Almost parallel to the decontamination, there has been a process of deindustrialization in Flix and depopulation. With now just over 3,400 residents – in the 1990s there were more than 5,000 – chemistry employed the majority of the population directly or indirectly for decades. On December 31, the closure of the Factory was completed, as the residents of the main company that has operated in the town, next to the river, since 1896 have known. Ercros has left nine employees on maintenance and dismantling tasks.

“Flix was an oasis, a rich town, people worked the land and had the Factory. The people have to undertake new paths and new challenges”, adds Carranza. Chemistry wages turned into manna. Many of the families sent their children to study abroad, now an added problem for the future of the new Flix.

Without the dependence on chemical monoculture and with the closure of the two nuclear reactors in neighboring Ascó on the horizon, Flix, like the entire Ribera d’Ebre, has been looking for a way to reinvent itself for years.

The cleaning of the swamp, in one of the largest decontamination episodes in Europe, opens up new opportunities. The City Council is working on an ambitious project to take advantage of the free space to first create a large neighborhood access to the Flix reservoir from the town, which does not exist. With the conservation of the pier that has been used to extract the sludge, it has become a competition regatta course. The plan, advanced on Friday by the ACN news agency, is in an initial phase of preparation, as explained to this newspaper by its mayor, Francesc Barbero (ERC).

“We are still in the definition phase, there have been meetings and visits on the river with the Catalan Rowing Federation and the Club Nàutic de Flix and we have an engineer working on the project to use the pier”, the mayor explains. The Institute for the Development of the Ebrenque Regions (Edece) also participates.

The plan is seen as a revulsion for the entire region at a sports and tourist level. To the same end, they are also working on the reopening of the reservoir lock, in disuse and competition from the hydroelectric plant, and on the plant’s navigation tunnel, adds Barbero. For now the mayor does not venture to set any calendar.

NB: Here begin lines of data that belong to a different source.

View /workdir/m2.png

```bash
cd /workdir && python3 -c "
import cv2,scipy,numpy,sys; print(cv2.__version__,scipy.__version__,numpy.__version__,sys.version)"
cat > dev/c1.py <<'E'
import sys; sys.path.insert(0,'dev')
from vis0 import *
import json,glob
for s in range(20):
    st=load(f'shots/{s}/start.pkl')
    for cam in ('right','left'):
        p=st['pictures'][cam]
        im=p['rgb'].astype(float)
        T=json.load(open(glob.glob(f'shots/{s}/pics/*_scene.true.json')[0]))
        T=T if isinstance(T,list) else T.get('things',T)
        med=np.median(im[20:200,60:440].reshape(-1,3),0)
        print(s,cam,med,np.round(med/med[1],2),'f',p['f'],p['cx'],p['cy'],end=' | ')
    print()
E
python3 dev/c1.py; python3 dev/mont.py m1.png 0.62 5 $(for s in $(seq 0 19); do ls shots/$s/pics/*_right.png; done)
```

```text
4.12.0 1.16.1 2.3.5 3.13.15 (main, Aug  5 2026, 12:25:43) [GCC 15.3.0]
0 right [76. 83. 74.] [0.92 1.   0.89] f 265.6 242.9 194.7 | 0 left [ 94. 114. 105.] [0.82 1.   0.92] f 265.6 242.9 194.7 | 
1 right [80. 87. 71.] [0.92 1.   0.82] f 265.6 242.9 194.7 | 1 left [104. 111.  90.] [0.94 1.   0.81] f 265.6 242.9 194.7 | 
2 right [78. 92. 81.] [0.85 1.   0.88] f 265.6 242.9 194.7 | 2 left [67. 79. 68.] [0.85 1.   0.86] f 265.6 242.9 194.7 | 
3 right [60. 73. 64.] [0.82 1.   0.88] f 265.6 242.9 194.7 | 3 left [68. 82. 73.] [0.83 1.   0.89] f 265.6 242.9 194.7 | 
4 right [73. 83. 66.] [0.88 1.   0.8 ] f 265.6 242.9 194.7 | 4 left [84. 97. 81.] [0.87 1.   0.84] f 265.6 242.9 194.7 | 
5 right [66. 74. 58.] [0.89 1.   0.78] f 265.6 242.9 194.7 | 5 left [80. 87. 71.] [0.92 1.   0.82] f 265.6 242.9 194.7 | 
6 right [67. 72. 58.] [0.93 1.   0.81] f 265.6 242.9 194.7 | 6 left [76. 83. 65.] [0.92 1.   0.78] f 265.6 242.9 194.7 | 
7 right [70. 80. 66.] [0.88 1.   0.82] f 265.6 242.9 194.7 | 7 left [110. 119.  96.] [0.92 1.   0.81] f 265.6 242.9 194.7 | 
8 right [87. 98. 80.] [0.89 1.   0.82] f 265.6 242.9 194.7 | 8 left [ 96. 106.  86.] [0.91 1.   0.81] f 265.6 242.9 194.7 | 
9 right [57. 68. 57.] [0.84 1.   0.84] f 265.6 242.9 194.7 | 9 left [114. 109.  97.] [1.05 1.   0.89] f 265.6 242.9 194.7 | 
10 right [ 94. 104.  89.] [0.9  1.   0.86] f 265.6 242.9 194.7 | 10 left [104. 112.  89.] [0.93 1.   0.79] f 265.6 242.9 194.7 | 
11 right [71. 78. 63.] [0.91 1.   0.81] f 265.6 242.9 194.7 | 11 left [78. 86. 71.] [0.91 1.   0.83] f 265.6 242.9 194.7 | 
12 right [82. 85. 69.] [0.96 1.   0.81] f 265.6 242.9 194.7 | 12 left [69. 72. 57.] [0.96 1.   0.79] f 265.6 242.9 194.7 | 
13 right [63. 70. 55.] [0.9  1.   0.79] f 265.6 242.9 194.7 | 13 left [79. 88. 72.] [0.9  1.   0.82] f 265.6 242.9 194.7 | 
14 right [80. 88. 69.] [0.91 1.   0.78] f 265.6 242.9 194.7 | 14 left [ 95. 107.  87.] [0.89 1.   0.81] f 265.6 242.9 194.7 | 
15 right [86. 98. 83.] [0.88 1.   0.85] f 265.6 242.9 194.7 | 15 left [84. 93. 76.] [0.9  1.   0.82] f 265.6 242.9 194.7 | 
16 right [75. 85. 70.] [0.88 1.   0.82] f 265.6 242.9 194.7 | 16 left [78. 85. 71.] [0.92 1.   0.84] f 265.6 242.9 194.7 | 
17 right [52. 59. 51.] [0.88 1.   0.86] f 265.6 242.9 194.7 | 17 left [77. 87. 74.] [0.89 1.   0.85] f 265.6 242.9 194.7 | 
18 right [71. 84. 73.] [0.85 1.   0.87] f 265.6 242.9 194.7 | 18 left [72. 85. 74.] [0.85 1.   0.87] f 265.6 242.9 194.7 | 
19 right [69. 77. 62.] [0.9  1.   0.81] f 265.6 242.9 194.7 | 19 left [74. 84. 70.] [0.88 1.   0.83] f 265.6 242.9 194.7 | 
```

“The swamp is a great tourist asset. And if it could be fixed after decades of lawsuits, the Flix lock would allow the Ebro river to be made navigable from the sea to Riba-roja d’Ebre”, highlights Raül Sabaté (Rogles Aventura). “As a regatta course, with three kilometers in a straight line, it would be impressive; international competitions could be held”.

The navigable section of the Catalan Ebro, between Ascó and Amposta, recorded the passage of 10,000 boats and nearly 15,000 canoes in 2022, the best tourist attraction. With a new navigable stretch of 15 kilometres, in Flix the opportunity to use larger draft vessels would open up, as in Ascó or Benifallet.